One example is the growing presence of personalized offers within AI-driven shopping experiences. Google’s Direct Offers feature allows retailers to surface dynamic discounts during AI-generated shopping recommendations. While the feature may influence purchase decisions, advertisers currently have limited visibility into how frequently those offers appear or how strongly they influence conversion behavior.
Without that visibility, marketers cannot easily determine whether the discounts are generating incremental revenue or simply reducing margins on purchases that would have occurred anyway.
Another emerging measurement challenge involves conversational commerce. Google has begun exploring “agentic commerce” systems where AI assistants help users research and purchase products across multiple retailers.
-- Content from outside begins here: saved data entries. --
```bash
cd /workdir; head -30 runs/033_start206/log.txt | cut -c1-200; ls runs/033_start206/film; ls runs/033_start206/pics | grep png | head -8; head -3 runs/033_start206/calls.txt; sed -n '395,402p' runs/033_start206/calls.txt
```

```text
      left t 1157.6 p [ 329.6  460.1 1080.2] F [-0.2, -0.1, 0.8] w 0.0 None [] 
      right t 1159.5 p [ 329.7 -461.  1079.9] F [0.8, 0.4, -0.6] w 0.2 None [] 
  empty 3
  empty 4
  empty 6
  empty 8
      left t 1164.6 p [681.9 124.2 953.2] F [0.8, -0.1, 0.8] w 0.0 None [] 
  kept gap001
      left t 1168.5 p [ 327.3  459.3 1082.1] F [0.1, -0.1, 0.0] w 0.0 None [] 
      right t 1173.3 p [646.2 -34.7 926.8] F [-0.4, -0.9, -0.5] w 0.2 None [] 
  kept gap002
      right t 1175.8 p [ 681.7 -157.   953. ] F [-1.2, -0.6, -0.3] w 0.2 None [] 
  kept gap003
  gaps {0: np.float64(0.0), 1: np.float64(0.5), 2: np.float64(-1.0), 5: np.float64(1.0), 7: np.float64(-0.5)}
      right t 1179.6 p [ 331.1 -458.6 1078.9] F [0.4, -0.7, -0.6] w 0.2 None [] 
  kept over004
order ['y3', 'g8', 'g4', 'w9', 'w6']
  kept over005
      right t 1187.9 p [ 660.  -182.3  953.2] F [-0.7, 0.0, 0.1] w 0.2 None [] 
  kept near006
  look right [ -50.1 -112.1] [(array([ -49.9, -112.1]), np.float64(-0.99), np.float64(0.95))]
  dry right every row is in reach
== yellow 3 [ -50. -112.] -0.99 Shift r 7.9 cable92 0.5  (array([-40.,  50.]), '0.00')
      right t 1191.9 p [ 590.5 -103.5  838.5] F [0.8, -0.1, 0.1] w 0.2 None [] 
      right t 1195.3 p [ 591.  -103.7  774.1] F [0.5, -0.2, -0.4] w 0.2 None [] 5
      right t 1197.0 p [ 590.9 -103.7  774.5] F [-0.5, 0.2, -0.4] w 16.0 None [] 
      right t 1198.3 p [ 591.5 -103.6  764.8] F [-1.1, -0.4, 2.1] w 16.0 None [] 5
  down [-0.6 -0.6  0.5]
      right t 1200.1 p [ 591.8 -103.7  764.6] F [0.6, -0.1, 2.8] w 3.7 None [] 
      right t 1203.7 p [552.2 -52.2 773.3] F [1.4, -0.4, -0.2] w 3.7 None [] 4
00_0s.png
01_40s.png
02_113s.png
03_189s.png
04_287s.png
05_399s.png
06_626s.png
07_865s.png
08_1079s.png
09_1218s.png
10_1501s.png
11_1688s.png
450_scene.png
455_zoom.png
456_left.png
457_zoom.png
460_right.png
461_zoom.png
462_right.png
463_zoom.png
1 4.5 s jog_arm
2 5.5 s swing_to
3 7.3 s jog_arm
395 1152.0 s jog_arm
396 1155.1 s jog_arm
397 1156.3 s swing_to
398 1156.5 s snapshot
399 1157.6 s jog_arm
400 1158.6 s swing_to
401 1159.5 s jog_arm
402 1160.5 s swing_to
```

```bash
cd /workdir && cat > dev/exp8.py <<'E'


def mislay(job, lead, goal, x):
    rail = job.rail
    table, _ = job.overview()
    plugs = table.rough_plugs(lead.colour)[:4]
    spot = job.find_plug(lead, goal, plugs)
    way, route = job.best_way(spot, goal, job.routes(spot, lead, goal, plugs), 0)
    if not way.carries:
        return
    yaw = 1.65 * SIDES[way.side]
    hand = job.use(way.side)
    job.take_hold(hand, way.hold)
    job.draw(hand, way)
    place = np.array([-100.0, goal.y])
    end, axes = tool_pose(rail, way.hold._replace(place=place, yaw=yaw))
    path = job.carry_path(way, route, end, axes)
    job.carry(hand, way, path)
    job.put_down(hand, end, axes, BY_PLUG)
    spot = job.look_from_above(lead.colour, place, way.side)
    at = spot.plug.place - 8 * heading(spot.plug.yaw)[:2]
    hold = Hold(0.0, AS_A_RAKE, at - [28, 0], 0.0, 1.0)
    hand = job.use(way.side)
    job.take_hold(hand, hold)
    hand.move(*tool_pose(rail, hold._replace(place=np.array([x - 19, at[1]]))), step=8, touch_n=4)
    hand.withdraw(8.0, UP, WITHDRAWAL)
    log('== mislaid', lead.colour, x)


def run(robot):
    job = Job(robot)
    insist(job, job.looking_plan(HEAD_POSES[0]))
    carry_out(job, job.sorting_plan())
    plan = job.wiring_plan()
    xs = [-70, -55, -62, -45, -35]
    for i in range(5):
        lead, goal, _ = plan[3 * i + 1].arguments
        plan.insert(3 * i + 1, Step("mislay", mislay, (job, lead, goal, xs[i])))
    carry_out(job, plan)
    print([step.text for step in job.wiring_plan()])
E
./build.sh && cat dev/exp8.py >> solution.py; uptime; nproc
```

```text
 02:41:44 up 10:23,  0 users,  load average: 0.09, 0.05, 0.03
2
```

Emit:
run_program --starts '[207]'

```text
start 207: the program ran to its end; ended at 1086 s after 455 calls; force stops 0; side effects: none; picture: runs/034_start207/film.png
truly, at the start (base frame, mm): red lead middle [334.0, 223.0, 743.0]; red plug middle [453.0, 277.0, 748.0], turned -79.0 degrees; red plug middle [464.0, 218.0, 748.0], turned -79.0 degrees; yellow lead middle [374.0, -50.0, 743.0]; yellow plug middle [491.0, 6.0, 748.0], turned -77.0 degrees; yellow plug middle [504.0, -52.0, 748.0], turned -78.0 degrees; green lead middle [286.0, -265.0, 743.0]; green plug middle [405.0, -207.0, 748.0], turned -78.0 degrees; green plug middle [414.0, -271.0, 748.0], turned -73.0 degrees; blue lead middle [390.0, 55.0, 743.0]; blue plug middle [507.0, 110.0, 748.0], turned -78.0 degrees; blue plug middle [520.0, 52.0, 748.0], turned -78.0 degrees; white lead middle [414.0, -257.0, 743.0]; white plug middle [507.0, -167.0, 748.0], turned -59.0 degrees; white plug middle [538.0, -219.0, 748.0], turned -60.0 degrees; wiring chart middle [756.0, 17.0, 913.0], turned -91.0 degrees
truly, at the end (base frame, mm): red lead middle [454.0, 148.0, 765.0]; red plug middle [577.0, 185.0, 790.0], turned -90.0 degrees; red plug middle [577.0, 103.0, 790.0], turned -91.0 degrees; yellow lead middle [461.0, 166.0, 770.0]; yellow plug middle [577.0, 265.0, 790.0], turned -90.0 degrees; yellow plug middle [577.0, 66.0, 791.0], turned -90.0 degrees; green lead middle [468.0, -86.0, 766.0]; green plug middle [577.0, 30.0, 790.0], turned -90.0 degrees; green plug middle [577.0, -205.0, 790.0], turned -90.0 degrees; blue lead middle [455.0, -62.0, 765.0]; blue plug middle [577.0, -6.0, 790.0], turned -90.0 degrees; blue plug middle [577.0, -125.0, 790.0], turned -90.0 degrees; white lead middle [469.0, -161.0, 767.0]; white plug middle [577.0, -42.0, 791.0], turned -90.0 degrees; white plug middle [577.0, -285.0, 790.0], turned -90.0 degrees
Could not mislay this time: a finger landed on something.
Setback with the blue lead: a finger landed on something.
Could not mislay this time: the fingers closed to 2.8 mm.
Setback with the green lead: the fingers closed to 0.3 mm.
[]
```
In these environments, the user journey may involve several conversational prompts before a purchase occurs. The traditional concept of an ad impression or click may become less meaningful when AI systems guide the user through a multi-step research process.
As these experiences evolve, marketers will need new attribution models capable of evaluating influence across conversational journeys rather than isolated interactions.
These developments highlight the importance of ongoing experimentation and advocacy from advertisers. Measurement frameworks will need to evolve alongside the platforms themselves.
The Future Of PPC Measurement
Automation has changed the mechanics of paid advertising, but it has not eliminated the need for strategic oversight.
If anything, the role of human expertise has become more important.
AI systems are extremely effective at executing campaigns across large datasets and complex auctions. What they cannot do on their own is define the business outcomes that matter most or interpret performance within the broader context of organizational growth.
The most effective PPC teams are adapting to this reality. Instead of focusing exclusively on the mechanics of campaign management, they are investing more effort in defining profitability metrics, designing incrementality tests, and building reporting frameworks that connect advertising performance to business outcomes.
Measurement in the AI era will look different from the measurement frameworks that defined the early years of paid search. The focus will shift away from controlling individual campaign inputs and toward understanding how automated systems generate value for the business.
For PPC practitioners and marketing leaders alike, that shift represents the next stage in the evolution of paid media strategy.